What follows is what was given,
Imposed, like old laws, half
In folly, half in wisdom –
For love has a ceiling, which touches
Upon God’s civil kingdom, yet
To reach that glass one must first press
Upon a darker serenity, parted by
Interruptions of winter lightning,
Elements of poetical fashion, flashing,
And break past all of this, all of them.

V.

The priest continues alone.
The poet is the man or woman
Whose progress is more solitary still.
Each side is open from a spear.
A perforation marks the borders.

*

We moved to priapic Budapest.
In Montreal, Sara had mounted
A bicycle one late evening
On boulevard St. Laurent – I followed
To Middle Europe, a wild card.
Csokolom, they said, who
Had never read Heaney
Or seen the Borg. Hungarian, alien.

*

We were never lost among the ruins
We moved among, carried always
By the map of our selves, our shared
Aim to arrive safely, together, elsewhere.
We honeymooned on Hydra, island
Of laughter, but also bad dreams.

*

The accident offered our love
The quality of careful workmanship:
Hope is only as smart
As home is possible.

*

What is music but a scramble
For charmed time, a network
Of tintinnabulations made unfamiliar
In the sequenced air?

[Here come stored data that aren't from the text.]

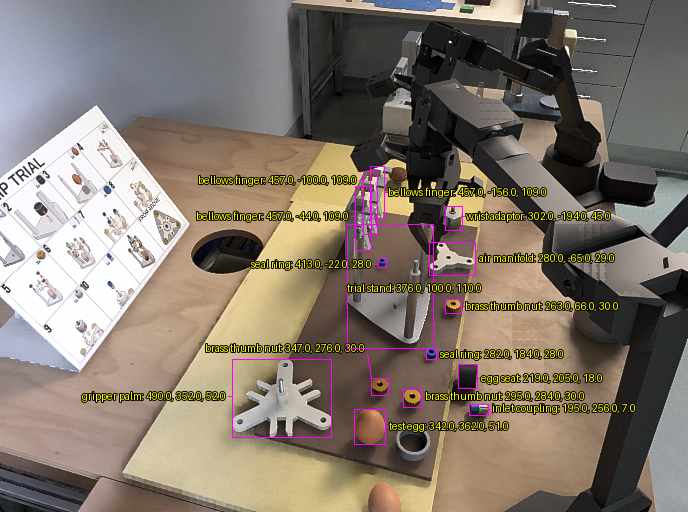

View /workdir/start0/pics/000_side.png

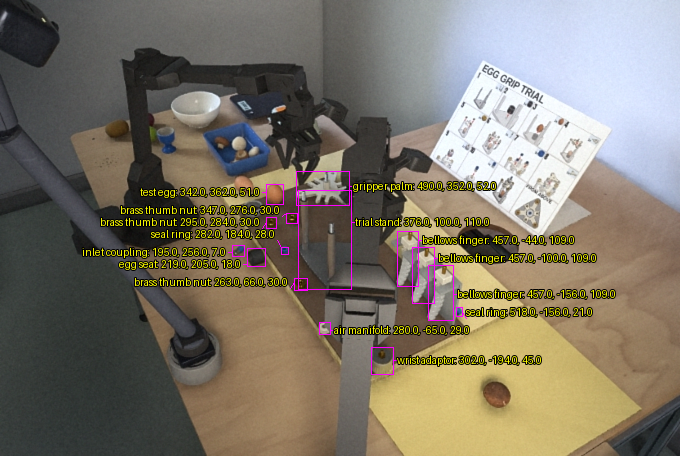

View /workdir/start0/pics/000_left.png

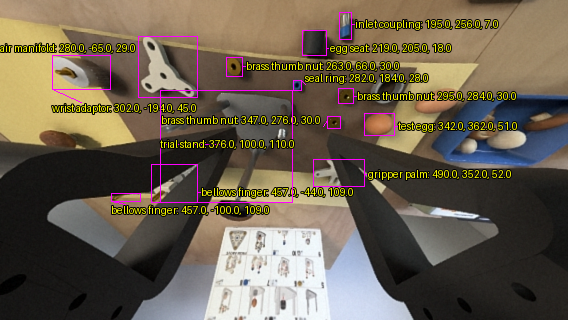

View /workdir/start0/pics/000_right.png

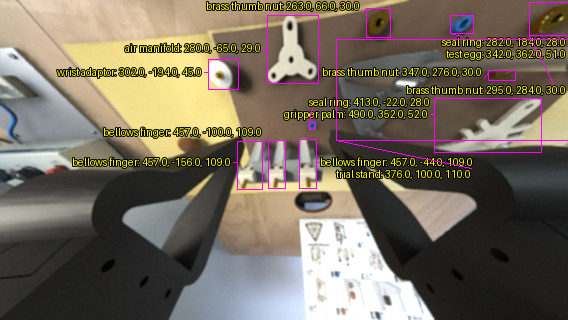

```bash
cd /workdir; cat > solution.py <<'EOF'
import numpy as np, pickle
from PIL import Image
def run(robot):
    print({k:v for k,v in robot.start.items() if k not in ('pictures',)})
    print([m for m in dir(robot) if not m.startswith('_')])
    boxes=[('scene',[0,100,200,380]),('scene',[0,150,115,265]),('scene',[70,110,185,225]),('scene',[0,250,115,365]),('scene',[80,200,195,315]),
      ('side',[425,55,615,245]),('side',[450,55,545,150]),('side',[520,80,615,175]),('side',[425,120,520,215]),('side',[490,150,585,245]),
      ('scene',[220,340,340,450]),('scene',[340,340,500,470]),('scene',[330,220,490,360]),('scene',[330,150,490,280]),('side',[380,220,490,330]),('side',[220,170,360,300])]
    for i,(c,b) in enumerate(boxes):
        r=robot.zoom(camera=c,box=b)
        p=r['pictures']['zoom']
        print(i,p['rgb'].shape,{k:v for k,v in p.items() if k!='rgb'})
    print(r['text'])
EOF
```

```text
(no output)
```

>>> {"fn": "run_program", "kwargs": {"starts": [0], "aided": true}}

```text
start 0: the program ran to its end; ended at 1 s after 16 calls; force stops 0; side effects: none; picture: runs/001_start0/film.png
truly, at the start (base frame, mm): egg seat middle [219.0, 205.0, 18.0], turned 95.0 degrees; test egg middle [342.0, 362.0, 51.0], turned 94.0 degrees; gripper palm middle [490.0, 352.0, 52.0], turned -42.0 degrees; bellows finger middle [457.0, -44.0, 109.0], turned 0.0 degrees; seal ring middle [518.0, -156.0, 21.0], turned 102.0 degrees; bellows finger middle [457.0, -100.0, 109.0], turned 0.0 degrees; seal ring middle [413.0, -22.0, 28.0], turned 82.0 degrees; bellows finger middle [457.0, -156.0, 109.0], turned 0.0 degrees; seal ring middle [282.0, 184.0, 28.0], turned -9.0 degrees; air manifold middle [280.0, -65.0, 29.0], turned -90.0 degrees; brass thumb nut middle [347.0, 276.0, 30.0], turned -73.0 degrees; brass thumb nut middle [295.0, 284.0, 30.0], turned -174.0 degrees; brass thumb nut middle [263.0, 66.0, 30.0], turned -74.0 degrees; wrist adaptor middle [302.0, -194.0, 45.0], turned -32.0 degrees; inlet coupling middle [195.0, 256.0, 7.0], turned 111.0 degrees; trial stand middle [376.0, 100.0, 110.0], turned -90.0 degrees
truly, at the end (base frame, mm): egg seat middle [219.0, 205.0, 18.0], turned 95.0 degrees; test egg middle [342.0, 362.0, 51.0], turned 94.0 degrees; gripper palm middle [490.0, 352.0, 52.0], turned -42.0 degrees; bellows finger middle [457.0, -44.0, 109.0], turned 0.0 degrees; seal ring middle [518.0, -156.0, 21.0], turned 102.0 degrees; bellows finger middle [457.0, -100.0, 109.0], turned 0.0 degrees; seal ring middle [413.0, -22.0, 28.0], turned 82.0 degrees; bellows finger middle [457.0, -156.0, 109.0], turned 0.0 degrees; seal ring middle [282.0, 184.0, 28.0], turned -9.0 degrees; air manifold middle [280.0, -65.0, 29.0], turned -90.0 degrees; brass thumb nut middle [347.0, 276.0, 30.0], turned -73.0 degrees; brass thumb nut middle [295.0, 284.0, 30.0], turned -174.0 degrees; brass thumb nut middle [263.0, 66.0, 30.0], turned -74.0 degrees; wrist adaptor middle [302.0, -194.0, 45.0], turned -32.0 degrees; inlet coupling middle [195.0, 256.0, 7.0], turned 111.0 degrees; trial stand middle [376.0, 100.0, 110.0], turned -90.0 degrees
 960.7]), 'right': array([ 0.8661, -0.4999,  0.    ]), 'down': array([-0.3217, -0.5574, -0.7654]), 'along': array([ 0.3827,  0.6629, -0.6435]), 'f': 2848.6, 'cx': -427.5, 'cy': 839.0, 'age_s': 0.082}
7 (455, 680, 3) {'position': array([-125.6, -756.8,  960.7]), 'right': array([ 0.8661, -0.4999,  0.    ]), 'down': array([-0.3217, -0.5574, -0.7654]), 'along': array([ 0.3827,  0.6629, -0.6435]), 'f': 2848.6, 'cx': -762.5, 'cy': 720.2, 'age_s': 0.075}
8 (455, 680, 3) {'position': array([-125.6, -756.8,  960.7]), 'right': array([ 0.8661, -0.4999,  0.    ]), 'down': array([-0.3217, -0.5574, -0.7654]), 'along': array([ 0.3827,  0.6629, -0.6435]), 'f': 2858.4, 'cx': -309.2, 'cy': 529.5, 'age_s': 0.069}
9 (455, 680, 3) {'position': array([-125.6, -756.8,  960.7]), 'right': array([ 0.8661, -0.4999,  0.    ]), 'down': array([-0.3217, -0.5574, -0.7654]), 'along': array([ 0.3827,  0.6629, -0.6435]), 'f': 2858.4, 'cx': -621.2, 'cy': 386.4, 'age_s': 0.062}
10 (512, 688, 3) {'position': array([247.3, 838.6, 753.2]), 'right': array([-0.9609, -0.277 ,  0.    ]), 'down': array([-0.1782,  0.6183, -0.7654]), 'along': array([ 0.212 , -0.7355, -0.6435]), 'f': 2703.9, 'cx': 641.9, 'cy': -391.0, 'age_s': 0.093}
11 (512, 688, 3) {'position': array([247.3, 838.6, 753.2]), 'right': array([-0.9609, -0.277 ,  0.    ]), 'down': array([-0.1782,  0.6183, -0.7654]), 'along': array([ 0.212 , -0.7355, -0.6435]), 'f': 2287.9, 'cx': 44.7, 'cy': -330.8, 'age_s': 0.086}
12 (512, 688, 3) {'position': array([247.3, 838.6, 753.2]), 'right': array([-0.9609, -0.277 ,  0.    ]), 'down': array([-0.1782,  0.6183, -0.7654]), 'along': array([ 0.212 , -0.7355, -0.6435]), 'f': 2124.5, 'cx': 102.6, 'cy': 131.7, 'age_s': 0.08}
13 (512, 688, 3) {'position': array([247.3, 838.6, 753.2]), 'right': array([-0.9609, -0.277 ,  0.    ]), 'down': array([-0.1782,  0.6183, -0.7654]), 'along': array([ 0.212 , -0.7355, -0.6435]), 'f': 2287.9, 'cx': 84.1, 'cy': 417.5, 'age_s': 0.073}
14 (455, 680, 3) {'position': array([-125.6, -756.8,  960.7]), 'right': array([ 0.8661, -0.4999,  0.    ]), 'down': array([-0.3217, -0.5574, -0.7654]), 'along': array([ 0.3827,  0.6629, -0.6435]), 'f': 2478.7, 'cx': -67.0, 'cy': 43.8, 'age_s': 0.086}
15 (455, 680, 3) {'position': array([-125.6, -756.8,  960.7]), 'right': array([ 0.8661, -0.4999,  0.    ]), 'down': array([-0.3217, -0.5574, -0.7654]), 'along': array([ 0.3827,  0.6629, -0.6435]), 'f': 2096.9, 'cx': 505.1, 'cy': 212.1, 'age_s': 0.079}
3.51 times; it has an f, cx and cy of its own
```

A bumblebee
Will adumbrate, with élan, its fertile
Music, in a yellow field, upon
A family of ensunned flowers.

VI.

You laughed that winter, as I placed
A gargantuan toque upon your head,
Crowning you queen of the white snow.
Now, that snow is gone, is clear

As the water that dried off Ararat,
The world cleansed or differently bled.
Nothing is broken, not a leg or word,
Unless the prophet says it should be.

The defenestration of language
Leads to silence, fallen silence,
To words, bound and solemn,
Judged ignorantly on The Pavement.

The stones cry out for a changed verdict,
But the prisoner, which is language,
Needs no victory to be freed.
Caesar cannot constrain,

Actually.

VII.

I have completed my tapestry
For you, celebrating

A spring liturgy, enriched by
Elements from Coker,

And separate words offered
By my friends, to compose

These lines, a year ago,
Exactly, as if time

*

Waited for poetry
Or poetry ever delivered
A timely riposte.

Poems, instead,
Linger, undiminished
By earthly qualities

Like sloth. Both
Temporal and tempted,
Lost beyond time,

They sustain the body
By being a kind
Of mouth for the spirit –

Unable to die completely,
Thereby living again,
When the stone

Is turned away
With the reading,
Communicating, eye.


April, 2007

poem by Todd Swift

Comments

Ms Baroque said…
Todd, wonderful! Well done. And a very happy birthday, belatedly. I forgot yours was so close to mine. Hope it was swell.

But didn't I give you hullaballoo? I see no hullaballoo. Though I culd be remembering wrong.